2) i used to religiously mute ads on tv, and have had ablock on browsers for as long as it's existed. i think i hate the distraction of ads as much as the content of them. they're always so jarring. and i resent someone demanding i spend money, especially when they're lying to me about how good/unique something is.

twitch started injecting ads into the video stream, so the only automated workaround is to just hide the stream while the ad is playing. and if it decides to play a preroll ad on any channel you open, when all you want to do is see if the stream is something you're interested in, then the result is "guess i'm not watching twitch today"

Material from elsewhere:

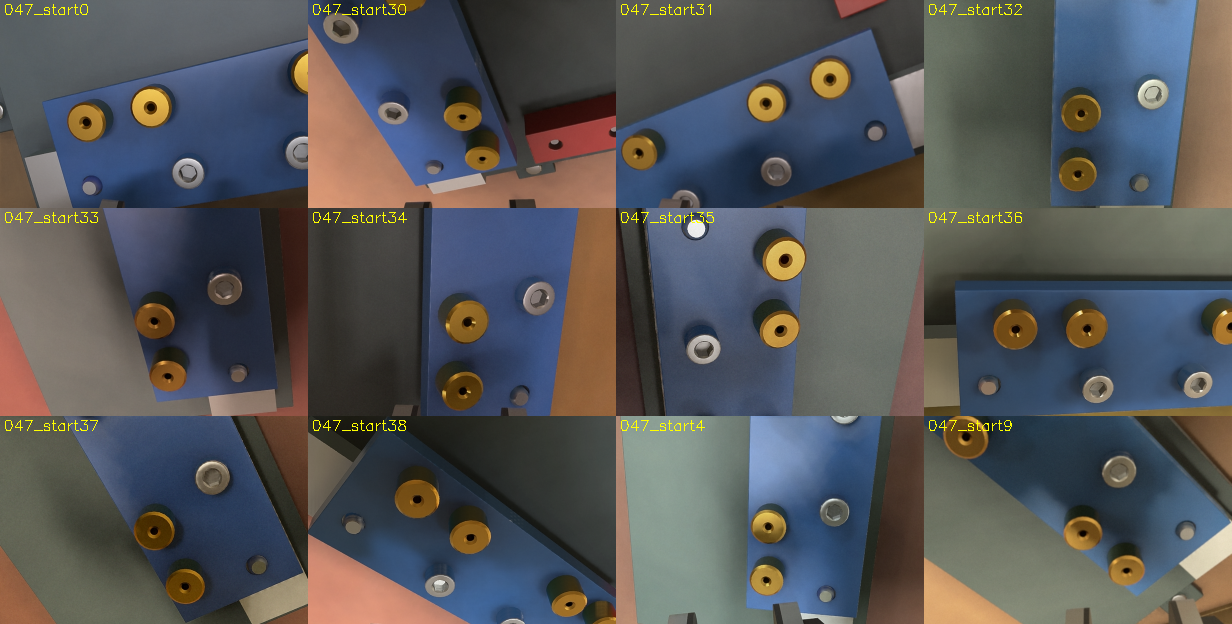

thankfully ublock's lists are still working for me on youtube. it's always been an arms race, and will continue to be. the adblock side aren't simply going to give up.

Date: 2023-10-31 01:24 pm (UTC)
ninetydegrees: Art: self-portrait (Default)
From: [personal profile] ninetydegrees

What works for me on Twitch since their ads are very hard to block like you said is using a VPN with an integrated adblocker (this is a paying feature of the one I use but other ones may offer it for free).

Edited Date: 2023-10-31 01:27 pm (UTC)

Date: 2023-10-28 05:34 pm (UTC)
movingfinger: (Default)
From: [personal profile] movingfinger
The in-video ads on YT are too numerous, too long, and too irrelevant. I'm not watching three ads to see a five-minute video (that could have been a one-paragraph blog post, which is another problem) about e.g. how to change the air filter or for one look at a song or trendy item.

Date: 2023-10-29 07:16 am (UTC)
channelpenguin: (Default)
From: [personal profile] channelpenguin
"that could have been a one paragraph blog post". Oh my yes. Video is too slow and not appropriate for every use.

Good luck finding that one paragraph these days though - it'll be 10 pages of LLM-generated waffle, with what you maybe want buried far down and probably subject to "hallucinations". (How I hate that word. Lies , bullshit, wrong - all much better)

Date: 2023-10-28 09:35 pm (UTC)
yalovetz: A black and white scan of an illustration of an old Jewish man from Kurdistan looking a bit grizzled (Default)
From: [personal profile] yalovetz
I use custom filters in uBlock Origin to customise the YouTube user interface and block actual YouTube content, not just ads. I filter out upcoming videos and shorts from my subscriptions page. I do this because I get overwhelmed with too much information easily and YouTube doesn't have any inbuilt mechanisms for filtering that stuff. So unless and until they create a user interface that I find manageable, I am going to continue to use an adblocker on their site (and have already found a custom filter that get arounds the new ad-blocker blocks).

Date: 2023-10-29 09:27 am (UTC)
bens_dad: (Default)
From: [personal profile] bens_dad
1. 3.8g - with my fainting history I will need a pressure suit if I am in control.

They must trust the brakes to have a car parked at the end of the track.

I would like to see it do a lap if the circuit, though it might not be fast.
--
100km/h electric cars: how very nineteenth century - though trains seem to have been faster.